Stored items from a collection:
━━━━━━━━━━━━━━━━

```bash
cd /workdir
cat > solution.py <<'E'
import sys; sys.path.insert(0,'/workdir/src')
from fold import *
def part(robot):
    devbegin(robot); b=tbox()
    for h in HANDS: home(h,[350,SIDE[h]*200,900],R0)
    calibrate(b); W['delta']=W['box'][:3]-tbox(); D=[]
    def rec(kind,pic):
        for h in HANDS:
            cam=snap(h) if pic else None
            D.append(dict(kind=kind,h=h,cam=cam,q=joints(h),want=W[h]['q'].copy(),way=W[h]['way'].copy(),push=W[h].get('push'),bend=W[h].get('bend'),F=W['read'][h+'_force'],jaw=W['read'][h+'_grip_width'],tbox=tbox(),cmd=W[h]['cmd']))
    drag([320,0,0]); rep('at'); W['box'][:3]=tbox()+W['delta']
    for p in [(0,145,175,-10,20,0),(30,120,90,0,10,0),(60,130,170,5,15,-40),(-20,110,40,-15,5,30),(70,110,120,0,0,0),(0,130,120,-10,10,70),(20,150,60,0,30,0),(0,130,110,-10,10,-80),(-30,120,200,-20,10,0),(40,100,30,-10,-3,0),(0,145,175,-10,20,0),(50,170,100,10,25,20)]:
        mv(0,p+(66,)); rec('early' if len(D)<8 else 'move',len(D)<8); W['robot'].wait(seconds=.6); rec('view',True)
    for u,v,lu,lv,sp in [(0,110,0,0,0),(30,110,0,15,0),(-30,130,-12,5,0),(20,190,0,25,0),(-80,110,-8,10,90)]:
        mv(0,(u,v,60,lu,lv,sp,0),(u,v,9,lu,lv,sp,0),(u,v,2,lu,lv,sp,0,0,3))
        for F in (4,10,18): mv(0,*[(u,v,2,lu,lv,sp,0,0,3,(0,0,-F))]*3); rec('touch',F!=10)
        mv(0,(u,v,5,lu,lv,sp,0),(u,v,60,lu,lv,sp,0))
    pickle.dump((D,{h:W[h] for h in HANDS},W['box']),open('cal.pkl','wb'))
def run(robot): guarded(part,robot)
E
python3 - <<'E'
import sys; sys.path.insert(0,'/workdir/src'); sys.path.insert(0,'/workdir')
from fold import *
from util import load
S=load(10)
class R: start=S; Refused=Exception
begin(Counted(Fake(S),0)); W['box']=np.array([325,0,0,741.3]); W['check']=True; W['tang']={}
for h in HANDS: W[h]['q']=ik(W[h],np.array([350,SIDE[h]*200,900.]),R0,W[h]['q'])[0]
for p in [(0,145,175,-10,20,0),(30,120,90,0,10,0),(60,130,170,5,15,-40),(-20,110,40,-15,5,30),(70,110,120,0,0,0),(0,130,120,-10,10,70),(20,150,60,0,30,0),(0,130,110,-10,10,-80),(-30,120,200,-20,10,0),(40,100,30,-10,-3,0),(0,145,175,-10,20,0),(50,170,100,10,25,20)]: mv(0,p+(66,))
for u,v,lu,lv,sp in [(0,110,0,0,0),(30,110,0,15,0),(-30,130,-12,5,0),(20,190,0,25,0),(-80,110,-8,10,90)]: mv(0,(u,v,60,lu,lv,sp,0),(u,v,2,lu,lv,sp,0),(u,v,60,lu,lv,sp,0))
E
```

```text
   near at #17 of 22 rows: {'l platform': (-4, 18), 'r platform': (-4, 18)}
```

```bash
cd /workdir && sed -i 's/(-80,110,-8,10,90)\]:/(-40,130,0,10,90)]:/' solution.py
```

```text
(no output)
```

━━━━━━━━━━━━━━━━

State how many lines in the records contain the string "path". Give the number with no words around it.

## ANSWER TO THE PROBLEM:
2